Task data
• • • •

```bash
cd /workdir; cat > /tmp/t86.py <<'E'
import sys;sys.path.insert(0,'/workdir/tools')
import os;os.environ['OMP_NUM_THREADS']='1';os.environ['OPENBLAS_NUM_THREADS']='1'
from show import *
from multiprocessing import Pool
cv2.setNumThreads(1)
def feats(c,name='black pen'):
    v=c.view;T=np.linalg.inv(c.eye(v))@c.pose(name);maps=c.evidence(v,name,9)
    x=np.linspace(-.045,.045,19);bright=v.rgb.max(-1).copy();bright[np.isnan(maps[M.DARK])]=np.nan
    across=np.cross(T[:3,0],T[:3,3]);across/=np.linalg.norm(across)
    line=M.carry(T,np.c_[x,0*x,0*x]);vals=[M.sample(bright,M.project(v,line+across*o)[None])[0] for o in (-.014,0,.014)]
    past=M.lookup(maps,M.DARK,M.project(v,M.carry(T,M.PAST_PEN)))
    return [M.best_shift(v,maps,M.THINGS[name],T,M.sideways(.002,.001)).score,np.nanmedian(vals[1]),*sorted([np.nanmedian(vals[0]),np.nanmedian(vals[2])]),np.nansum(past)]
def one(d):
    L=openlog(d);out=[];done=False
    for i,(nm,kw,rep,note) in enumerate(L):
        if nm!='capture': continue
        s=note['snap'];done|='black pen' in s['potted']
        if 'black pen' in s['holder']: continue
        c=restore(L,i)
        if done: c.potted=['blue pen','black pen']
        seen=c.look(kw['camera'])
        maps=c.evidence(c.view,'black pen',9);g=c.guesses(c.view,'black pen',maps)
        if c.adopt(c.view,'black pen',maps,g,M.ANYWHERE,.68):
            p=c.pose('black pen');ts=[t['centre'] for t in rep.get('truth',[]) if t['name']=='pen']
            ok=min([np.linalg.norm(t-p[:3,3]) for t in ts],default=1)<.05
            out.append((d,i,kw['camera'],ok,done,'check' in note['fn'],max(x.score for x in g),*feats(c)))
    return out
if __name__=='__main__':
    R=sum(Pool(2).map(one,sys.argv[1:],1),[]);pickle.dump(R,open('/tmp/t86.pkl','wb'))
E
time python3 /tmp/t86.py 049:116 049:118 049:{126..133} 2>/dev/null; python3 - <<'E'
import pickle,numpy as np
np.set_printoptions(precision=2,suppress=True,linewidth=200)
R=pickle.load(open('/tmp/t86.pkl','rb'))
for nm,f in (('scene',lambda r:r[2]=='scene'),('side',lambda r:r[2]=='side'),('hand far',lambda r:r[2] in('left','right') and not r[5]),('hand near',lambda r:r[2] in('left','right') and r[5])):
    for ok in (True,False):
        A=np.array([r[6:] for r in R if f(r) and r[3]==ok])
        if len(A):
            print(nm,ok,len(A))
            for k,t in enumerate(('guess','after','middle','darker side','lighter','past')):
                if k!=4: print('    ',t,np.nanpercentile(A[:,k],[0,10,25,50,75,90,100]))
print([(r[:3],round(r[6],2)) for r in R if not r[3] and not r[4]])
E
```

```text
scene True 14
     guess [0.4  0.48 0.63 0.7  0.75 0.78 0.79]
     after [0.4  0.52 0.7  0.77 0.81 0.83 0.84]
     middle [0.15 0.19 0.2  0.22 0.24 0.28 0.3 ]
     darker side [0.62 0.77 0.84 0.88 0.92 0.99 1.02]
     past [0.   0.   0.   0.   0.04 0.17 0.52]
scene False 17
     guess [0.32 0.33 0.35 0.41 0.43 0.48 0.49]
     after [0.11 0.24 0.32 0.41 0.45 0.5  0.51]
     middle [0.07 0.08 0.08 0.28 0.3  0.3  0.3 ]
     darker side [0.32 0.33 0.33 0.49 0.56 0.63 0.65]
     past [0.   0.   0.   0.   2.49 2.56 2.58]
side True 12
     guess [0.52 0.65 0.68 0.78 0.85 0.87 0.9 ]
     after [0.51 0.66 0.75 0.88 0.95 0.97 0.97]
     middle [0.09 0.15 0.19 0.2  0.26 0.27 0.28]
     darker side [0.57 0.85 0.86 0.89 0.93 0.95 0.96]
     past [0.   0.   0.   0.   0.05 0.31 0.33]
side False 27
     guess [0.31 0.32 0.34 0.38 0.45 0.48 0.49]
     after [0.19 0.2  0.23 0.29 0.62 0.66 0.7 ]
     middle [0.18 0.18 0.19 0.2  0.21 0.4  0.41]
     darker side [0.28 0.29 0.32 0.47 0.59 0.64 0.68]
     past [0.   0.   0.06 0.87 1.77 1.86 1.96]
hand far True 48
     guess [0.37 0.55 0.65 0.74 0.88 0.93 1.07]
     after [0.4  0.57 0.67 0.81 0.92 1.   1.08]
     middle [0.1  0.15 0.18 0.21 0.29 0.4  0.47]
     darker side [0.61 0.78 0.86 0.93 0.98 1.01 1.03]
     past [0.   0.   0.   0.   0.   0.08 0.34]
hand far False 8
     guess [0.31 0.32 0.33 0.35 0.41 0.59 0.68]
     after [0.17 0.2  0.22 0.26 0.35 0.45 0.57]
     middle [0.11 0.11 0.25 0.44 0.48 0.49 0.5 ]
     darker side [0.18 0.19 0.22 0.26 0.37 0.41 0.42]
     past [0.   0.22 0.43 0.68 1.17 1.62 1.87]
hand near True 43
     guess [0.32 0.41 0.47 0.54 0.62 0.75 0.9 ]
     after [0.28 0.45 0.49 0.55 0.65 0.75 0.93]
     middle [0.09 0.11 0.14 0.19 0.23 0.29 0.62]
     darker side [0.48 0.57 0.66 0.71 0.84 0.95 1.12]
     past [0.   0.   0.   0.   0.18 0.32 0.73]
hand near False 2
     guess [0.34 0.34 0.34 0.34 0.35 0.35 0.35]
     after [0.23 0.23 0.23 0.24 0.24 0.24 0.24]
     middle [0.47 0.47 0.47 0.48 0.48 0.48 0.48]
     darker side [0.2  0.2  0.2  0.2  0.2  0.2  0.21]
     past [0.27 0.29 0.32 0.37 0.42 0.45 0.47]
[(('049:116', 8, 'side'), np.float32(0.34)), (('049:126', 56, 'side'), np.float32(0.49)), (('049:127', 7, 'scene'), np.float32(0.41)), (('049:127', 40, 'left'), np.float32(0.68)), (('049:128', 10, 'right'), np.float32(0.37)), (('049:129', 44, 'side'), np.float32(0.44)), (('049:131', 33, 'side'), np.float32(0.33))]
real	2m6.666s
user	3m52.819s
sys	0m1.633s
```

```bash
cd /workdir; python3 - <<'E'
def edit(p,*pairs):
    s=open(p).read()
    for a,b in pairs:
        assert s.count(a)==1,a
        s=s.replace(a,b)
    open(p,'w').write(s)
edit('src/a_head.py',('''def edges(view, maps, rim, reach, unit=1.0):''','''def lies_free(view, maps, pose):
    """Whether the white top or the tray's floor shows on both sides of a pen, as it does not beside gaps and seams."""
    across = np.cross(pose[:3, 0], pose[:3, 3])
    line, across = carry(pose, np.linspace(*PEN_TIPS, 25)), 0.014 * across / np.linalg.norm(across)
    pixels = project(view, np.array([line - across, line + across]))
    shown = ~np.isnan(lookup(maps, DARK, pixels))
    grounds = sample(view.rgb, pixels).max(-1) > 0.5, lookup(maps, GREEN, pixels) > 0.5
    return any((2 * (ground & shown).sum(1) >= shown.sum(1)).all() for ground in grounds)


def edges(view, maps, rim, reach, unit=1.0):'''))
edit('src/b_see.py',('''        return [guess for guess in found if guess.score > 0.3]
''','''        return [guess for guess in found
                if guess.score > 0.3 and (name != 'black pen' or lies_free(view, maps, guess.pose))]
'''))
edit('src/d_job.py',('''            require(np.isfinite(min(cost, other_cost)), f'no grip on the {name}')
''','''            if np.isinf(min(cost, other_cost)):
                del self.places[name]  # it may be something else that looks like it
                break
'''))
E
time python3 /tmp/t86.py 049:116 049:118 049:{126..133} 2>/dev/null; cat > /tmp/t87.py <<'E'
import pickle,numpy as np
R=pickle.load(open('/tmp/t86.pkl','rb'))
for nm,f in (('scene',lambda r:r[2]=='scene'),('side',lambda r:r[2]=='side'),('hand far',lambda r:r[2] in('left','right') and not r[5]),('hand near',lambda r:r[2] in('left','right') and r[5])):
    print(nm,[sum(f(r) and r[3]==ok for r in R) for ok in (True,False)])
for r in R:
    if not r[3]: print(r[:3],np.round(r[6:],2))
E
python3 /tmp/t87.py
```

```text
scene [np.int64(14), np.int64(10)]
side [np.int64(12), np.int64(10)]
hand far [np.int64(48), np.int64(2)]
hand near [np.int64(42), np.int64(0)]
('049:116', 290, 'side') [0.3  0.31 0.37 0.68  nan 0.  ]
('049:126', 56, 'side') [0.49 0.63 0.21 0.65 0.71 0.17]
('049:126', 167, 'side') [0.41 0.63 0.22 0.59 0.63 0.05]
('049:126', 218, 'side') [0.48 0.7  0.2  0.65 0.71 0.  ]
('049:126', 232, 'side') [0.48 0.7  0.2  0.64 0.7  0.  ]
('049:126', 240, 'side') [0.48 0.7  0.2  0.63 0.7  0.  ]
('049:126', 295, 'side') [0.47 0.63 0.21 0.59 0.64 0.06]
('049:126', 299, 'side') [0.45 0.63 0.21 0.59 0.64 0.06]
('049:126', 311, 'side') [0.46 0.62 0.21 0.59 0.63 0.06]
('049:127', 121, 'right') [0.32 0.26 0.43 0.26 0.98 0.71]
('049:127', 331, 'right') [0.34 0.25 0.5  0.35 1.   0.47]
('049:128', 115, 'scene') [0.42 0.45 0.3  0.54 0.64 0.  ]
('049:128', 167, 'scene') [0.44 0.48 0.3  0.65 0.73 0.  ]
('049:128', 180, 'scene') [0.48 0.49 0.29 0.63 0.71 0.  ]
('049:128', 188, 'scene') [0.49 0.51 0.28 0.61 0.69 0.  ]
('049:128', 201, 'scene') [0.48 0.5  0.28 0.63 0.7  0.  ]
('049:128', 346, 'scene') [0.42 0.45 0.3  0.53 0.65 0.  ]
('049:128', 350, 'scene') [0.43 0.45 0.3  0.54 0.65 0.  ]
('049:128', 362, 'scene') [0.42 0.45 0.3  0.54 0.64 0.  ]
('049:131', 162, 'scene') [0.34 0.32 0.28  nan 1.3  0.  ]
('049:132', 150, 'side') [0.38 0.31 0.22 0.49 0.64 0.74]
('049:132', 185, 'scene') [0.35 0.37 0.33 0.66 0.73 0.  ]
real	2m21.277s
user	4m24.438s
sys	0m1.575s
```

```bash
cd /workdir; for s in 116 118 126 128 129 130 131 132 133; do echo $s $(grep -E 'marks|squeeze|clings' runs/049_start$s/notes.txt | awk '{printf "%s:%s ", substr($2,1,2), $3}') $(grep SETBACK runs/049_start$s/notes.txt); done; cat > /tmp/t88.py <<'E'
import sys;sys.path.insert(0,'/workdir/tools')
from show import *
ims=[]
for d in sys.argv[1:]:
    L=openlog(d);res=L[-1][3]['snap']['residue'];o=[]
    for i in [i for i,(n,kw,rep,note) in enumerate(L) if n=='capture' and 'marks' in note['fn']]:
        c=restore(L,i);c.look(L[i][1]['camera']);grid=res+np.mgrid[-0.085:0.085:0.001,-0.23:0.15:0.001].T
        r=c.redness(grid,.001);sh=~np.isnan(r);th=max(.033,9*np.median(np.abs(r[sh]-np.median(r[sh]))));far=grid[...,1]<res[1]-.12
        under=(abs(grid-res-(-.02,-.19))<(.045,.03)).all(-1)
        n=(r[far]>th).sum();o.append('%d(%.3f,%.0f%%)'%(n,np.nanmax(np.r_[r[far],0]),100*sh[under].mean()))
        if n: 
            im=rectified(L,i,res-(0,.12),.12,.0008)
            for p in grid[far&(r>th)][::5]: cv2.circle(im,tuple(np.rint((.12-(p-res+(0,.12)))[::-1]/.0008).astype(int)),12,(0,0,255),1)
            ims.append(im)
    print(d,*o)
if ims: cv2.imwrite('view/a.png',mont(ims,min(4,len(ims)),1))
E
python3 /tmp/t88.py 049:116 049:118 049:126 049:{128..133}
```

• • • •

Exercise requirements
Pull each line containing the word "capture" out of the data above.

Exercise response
        if nm!='capture': continue
    for i in [i for i,(n,kw,rep,note) in enumerate(L) if n=='capture' and 'marks' in note['fn']]:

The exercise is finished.